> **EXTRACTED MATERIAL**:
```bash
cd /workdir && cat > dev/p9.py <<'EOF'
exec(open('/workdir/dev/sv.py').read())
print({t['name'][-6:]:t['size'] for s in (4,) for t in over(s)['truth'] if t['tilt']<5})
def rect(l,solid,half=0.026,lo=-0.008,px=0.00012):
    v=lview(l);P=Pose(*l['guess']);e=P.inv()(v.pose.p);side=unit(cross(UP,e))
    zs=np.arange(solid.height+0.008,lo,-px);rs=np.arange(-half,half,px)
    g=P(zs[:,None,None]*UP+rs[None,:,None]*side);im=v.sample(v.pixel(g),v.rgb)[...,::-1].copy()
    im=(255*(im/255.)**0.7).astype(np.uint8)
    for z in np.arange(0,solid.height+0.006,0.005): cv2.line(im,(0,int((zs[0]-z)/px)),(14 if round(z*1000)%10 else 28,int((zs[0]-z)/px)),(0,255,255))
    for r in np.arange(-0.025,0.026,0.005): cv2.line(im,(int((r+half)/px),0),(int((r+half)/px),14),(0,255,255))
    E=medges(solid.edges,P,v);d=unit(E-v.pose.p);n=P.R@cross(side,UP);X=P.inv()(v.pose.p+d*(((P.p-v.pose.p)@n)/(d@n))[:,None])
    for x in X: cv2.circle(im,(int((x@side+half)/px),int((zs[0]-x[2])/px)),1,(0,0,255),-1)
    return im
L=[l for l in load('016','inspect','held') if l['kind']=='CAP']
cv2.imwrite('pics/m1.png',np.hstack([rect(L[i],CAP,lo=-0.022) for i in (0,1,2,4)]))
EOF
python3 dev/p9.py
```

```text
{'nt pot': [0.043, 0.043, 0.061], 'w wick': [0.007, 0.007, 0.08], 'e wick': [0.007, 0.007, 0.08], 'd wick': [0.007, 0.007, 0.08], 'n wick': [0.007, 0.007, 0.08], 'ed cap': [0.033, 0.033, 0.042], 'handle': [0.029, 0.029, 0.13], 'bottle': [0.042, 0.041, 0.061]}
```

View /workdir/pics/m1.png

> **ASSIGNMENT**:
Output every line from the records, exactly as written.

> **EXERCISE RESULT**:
```bash
cd /workdir && cat > dev/p9.py <<'EOF'
exec(open('/workdir/dev/sv.py').read())
print({t['name'][-6:]:t['size'] for s in (4,) for t in over(s)['truth'] if t['tilt']<5})
def rect(l,solid,half=0.026,lo=-0.008,px=0.00012):
    v=lview(l);P=Pose(*l['guess']);e=P.inv()(v.pose.p);side=unit(cross(UP,e))
    zs=np.arange(solid.height+0.008,lo,-px);rs=np.arange(-half,half,px)
    g=P(zs[:,None,None]*UP+rs[None,:,None]*side);im=v.sample(v.pixel(g),v.rgb)[...,::-1].copy()
    im=(255*(im/255.)**0.7).astype(np.uint8)
    for z in np.arange(0,solid.height+0.006,0.005): cv2.line(im,(0,int((zs[0]-z)/px)),(14 if round(z*1000)%10 else 28,int((zs[0]-z)/px)),(0,255,255))
    for r in np.arange(-0.025,0.026,0.005): cv2.line(im,(int((r+half)/px),0),(int((r+half)/px),14),(0,255,255))
    E=medges(solid.edges,P,v);d=unit(E-v.pose.p);n=P.R@cross(side,UP);X=P.inv()(v.pose.p+d*(((P.p-v.pose.p)@n)/(d@n))[:,None])
    for x in X: cv2.circle(im,(int((x@side+half)/px),int((zs[0]-x[2])/px)),1,(0,0,255),-1)
    return im
L=[l for l in load('016','inspect','held') if l['kind']=='CAP']
cv2.imwrite('pics/m1.png',np.hstack([rect(L[i],CAP,lo=-0.022) for i in (0,1,2,4)]))
EOF
python3 dev/p9.py
```

```text
{'nt pot': [0.043, 0.043, 0.061], 'w wick': [0.007, 0.007, 0.08], 'e wick': [0.007, 0.007, 0.08], 'd wick': [0.007, 0.007, 0.08], 'n wick': [0.007, 0.007, 0.08], 'ed cap': [0.033, 0.033, 0.042], 'handle': [0.029, 0.029, 0.13], 'bottle': [0.042, 0.041, 0.061]}
```

View /workdir/pics/m1.png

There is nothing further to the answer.